That’s it for here today. But I did manage a posting at Samizdata, after what I suspect may have been my longest gap there since I started in 2002. This posting started out as something for here, but then I thought: no, there. I really want to do more for Samizdata. I know I keep saying that, but I do. Thank goodness for Natalie Solent, who seems to be responsible for well over half the Samizdata output these days. Here’s hoping I can alter that ratio a bit.

Originally posted at Brian Micklethwait’s Old Blog

Robert R. Reilly on the nature of Saudi power

I am currently reading The Closing of the Muslim Mind, by Robert R. Reilly, with a view to reviewing it for Samizdata. Brilliant. For as long as I’ve been reading this book, finishing reading it has been my number one concern. Shoving up brilliant stuff here has … not. Some Facebook friends of mine have been choosing the books that have most influenced their thinking, and this book looks like it will be added to my list.

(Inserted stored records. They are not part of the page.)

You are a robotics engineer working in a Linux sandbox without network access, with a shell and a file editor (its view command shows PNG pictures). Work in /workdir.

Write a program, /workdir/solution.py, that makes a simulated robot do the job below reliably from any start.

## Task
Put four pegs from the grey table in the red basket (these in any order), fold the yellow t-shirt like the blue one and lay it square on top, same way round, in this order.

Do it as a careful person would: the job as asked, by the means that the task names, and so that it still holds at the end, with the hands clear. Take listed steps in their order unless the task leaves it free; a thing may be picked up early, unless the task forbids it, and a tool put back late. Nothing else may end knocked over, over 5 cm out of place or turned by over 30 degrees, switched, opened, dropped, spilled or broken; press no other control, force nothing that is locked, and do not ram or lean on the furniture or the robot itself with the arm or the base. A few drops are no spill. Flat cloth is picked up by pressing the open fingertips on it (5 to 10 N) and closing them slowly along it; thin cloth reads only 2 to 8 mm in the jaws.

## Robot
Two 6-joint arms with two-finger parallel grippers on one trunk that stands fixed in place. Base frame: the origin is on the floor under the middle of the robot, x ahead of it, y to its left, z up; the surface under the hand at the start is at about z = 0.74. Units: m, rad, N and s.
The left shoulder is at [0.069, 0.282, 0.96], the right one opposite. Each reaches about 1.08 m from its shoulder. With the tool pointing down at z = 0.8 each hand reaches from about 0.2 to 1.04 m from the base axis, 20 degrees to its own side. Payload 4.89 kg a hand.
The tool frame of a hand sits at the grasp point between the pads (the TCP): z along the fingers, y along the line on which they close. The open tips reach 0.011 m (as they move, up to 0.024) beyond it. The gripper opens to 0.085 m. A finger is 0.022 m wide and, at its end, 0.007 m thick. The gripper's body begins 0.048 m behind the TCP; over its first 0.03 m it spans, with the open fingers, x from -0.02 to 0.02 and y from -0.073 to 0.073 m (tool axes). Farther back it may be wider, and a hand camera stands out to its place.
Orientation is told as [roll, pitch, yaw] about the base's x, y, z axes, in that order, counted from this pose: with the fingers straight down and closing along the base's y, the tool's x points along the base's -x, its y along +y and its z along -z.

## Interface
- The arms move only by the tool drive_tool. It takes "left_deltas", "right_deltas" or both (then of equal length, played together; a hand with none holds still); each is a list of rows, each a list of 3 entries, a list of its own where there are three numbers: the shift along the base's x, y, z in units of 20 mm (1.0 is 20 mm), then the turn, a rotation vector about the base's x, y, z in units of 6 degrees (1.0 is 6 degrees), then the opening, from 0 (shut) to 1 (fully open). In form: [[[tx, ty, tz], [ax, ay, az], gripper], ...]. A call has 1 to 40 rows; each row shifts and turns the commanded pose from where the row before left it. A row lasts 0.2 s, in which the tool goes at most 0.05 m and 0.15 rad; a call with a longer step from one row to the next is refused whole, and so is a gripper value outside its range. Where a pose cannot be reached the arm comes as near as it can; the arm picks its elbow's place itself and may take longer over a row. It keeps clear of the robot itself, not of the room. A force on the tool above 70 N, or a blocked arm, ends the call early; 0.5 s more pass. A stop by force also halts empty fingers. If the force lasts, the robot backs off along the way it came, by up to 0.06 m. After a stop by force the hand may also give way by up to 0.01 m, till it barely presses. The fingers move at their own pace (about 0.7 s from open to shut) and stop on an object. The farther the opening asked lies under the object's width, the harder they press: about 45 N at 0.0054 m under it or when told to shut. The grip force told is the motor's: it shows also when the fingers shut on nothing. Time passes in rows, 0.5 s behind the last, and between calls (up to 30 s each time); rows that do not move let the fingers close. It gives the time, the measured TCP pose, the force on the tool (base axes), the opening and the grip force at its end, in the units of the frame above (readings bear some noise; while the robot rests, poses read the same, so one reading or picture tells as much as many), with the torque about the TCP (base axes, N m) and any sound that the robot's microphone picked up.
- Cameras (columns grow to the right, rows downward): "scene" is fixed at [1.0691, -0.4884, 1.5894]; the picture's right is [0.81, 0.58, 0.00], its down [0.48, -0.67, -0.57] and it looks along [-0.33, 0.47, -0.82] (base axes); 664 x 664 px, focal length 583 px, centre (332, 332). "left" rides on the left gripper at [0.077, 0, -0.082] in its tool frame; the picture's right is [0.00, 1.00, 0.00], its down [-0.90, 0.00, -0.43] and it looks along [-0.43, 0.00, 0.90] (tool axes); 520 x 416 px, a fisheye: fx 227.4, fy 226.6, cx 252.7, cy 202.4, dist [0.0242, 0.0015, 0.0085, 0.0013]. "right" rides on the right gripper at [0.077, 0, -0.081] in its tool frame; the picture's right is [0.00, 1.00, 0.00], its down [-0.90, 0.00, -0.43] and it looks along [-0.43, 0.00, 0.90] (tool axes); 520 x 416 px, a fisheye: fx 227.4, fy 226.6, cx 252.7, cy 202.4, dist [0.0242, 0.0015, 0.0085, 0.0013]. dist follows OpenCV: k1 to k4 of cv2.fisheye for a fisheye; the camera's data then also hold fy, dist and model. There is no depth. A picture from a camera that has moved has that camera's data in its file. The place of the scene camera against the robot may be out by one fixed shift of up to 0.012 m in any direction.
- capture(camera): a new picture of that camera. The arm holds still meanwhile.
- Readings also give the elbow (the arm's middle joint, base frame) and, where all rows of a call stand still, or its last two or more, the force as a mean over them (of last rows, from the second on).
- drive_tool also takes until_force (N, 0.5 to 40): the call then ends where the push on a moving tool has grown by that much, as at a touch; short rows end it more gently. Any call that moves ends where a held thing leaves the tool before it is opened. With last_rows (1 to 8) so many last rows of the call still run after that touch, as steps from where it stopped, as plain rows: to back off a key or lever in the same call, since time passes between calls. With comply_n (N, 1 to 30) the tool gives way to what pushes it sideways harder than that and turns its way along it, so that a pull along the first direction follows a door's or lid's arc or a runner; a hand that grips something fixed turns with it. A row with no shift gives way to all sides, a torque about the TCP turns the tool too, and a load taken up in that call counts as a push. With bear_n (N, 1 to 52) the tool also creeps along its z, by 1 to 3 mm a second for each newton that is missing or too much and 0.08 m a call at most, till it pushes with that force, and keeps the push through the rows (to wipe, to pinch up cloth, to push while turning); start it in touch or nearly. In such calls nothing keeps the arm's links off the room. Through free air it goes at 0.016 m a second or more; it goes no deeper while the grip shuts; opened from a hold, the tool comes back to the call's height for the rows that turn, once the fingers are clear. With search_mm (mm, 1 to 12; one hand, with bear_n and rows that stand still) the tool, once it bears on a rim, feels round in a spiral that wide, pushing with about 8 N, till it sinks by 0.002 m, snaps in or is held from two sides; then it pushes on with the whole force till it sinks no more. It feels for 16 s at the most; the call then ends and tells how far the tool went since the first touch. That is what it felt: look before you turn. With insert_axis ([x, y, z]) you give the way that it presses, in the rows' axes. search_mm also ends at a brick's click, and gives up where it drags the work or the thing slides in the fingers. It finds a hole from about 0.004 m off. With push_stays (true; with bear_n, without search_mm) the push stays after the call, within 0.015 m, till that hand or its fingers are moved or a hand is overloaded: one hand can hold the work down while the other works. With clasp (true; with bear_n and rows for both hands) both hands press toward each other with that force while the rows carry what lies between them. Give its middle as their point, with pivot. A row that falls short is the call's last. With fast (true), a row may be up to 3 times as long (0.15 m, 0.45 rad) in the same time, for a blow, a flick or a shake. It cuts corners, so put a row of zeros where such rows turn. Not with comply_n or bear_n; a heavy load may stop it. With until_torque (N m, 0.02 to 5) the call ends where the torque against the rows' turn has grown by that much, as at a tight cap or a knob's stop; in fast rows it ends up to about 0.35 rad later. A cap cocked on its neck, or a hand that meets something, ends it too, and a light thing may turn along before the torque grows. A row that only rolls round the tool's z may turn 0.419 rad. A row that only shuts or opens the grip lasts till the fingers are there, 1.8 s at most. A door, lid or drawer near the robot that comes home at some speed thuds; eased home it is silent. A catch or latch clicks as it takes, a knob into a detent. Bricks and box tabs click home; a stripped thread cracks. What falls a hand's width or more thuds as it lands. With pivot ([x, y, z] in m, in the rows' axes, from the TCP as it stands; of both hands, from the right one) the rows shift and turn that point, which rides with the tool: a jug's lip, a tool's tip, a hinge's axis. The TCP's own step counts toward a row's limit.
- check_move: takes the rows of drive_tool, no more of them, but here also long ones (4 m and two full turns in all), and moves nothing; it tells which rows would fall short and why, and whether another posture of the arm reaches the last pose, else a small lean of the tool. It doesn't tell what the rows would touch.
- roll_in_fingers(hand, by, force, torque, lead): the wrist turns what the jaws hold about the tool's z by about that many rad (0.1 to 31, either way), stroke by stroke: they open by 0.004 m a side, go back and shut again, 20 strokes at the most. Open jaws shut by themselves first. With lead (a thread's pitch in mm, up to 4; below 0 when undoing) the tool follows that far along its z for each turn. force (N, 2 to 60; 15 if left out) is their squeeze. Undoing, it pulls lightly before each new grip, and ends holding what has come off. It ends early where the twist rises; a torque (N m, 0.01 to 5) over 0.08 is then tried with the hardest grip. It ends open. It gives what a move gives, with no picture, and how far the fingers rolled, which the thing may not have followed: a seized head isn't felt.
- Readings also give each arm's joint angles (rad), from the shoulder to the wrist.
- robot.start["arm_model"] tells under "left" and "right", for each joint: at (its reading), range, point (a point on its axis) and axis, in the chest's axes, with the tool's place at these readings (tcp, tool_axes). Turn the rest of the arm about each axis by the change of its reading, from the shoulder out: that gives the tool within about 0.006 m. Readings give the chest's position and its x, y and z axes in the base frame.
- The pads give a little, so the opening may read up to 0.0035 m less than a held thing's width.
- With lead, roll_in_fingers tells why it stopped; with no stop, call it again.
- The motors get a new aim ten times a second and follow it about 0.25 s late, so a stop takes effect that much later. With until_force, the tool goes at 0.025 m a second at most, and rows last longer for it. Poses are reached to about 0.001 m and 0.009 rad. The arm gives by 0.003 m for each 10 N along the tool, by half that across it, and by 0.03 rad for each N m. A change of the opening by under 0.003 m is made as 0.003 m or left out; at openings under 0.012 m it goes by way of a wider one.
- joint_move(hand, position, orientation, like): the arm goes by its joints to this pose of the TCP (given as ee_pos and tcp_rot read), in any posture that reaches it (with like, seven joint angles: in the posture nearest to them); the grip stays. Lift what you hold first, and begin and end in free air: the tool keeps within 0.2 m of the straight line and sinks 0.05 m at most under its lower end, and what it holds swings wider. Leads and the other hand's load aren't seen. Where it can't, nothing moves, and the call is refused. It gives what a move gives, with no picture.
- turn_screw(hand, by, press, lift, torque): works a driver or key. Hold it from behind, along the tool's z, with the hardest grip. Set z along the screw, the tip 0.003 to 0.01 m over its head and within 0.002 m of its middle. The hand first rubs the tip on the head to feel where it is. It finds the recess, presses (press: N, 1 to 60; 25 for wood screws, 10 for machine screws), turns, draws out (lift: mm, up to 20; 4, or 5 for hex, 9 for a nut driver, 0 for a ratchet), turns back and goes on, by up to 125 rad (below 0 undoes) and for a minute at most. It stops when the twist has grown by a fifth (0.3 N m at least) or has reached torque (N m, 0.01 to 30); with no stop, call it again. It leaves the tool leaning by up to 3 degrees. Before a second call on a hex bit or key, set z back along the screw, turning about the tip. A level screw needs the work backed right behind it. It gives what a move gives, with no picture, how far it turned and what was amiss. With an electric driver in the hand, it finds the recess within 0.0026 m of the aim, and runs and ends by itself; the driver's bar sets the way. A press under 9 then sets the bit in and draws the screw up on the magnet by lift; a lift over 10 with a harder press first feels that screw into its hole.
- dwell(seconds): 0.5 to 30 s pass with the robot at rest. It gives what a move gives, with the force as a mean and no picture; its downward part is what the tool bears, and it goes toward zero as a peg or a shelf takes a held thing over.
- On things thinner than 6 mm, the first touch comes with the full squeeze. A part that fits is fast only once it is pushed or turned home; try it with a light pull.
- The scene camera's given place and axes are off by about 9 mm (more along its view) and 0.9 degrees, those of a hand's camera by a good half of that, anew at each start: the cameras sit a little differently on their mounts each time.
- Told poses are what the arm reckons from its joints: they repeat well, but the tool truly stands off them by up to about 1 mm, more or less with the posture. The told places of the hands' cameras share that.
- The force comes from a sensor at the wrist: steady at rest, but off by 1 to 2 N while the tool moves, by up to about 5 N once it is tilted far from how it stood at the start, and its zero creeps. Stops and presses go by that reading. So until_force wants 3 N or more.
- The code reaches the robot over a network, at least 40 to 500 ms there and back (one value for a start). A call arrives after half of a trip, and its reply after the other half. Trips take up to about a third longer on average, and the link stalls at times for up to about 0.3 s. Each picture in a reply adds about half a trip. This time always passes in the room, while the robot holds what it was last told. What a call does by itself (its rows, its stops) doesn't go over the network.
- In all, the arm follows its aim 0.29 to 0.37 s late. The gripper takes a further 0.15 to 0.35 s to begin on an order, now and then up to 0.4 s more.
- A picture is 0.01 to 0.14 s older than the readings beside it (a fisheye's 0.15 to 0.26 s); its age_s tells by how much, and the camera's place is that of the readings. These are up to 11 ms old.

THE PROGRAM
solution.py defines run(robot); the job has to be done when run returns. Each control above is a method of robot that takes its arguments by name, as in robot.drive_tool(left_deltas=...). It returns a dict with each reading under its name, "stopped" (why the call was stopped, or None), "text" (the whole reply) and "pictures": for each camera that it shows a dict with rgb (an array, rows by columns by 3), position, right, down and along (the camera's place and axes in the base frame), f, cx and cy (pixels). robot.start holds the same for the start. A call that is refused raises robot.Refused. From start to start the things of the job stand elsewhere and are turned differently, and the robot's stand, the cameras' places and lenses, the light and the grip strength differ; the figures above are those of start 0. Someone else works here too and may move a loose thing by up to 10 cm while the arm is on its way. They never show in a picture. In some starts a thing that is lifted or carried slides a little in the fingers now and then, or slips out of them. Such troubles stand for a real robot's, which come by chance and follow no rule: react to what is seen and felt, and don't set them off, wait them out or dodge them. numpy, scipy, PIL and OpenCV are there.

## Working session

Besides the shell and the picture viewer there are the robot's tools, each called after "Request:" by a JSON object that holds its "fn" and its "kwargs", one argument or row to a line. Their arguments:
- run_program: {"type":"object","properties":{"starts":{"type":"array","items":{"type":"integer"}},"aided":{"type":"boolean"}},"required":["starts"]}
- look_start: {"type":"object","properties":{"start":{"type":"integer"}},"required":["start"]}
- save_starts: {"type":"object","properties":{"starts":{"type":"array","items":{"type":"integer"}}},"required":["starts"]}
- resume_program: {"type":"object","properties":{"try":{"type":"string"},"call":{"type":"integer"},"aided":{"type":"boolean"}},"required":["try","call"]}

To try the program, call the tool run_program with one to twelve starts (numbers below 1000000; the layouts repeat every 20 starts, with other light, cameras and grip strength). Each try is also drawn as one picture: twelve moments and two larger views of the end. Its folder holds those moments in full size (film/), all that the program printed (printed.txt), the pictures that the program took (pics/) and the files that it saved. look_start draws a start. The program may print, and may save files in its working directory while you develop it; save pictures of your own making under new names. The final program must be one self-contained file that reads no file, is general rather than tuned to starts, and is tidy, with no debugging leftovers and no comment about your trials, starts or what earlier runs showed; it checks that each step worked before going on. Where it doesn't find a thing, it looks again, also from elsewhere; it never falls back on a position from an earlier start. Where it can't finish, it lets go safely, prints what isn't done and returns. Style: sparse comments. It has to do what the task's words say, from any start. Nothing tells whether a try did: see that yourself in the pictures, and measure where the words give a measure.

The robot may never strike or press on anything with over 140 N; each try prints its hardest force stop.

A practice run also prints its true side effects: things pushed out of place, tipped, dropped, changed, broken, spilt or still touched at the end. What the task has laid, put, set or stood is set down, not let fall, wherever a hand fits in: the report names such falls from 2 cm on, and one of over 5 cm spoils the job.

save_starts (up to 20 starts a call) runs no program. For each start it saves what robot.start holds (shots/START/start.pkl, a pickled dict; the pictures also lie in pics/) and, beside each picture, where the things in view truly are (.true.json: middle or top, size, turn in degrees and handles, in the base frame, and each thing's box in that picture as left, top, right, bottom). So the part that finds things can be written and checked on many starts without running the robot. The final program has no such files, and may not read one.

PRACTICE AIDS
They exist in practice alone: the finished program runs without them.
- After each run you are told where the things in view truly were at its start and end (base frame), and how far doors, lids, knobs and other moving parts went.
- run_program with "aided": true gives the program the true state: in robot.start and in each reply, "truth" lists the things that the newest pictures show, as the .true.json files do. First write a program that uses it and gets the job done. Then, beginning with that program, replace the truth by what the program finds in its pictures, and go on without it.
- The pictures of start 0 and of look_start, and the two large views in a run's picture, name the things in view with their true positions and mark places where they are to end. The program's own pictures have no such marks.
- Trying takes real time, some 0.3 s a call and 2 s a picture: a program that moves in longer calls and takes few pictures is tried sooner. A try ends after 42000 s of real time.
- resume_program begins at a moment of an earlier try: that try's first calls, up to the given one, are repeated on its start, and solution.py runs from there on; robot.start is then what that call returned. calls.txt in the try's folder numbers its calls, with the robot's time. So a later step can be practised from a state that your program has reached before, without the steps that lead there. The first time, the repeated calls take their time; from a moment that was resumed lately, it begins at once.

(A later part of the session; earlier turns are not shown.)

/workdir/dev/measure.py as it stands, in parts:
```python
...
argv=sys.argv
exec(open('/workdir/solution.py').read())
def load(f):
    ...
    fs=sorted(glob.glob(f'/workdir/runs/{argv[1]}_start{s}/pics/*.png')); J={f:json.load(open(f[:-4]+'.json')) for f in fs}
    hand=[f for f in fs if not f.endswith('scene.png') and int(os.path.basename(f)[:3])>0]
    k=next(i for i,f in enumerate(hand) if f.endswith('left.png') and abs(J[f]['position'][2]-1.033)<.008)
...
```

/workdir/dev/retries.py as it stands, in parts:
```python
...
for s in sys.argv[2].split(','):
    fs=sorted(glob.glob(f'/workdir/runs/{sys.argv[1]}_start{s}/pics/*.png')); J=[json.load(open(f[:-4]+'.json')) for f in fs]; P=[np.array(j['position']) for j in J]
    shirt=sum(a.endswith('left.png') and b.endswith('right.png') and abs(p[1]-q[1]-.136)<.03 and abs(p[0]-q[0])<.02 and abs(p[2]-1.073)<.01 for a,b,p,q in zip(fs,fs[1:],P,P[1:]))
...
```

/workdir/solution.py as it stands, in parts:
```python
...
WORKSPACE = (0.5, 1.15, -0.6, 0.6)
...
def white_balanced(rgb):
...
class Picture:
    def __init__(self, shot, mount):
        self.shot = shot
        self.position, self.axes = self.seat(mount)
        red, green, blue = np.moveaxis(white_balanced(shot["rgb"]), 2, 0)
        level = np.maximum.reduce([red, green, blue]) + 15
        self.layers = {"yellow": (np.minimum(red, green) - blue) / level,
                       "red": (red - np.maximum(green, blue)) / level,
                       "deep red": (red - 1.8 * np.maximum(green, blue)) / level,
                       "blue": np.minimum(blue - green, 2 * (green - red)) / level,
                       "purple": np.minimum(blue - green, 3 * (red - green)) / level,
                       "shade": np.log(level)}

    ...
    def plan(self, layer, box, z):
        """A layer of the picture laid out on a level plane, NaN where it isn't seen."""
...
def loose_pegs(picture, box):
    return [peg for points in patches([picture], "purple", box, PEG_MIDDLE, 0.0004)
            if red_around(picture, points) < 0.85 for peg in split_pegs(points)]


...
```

Here is a typically illuminating paragraph from this book (on page 144 of my paperback edition – which I am happy to note is towards the end of it):

The enormous influence of Saudi Arabia today in the Muslim world is often thought by Westerners to be almost completely due to its oil wealth – petro-Islam. However, this discounts the fact that many Muslims, including in countries like Egypt, which are traditionally opposed to Saudi Arabia, see this wealth as a direct gift from Allah. Can it be only an accident that these treasures are under the sands of this particular country? No, they must be there as a reward to the Saudis for following the true path. Why else would the oil be there? – a question that has to be answered not by geologists, but within the understanding that God has directly placed the oil there as He directly does all things. The presence of petroleum gives credence to the Saudi claim that its Wahhabi form of Islam is the legitimate one. It is because of the oil that other Muslims are willing to give this claim consideration. This is why Wahhabism has spread so significantly, even in parts of the world like Indonesia that would seem, from their cultural backgrounds, to have little sympathy with its radical literalism. Therefore, it is not only through Saudi oil largess but also because of where the oil is that Wahhabism enjoys such prominence.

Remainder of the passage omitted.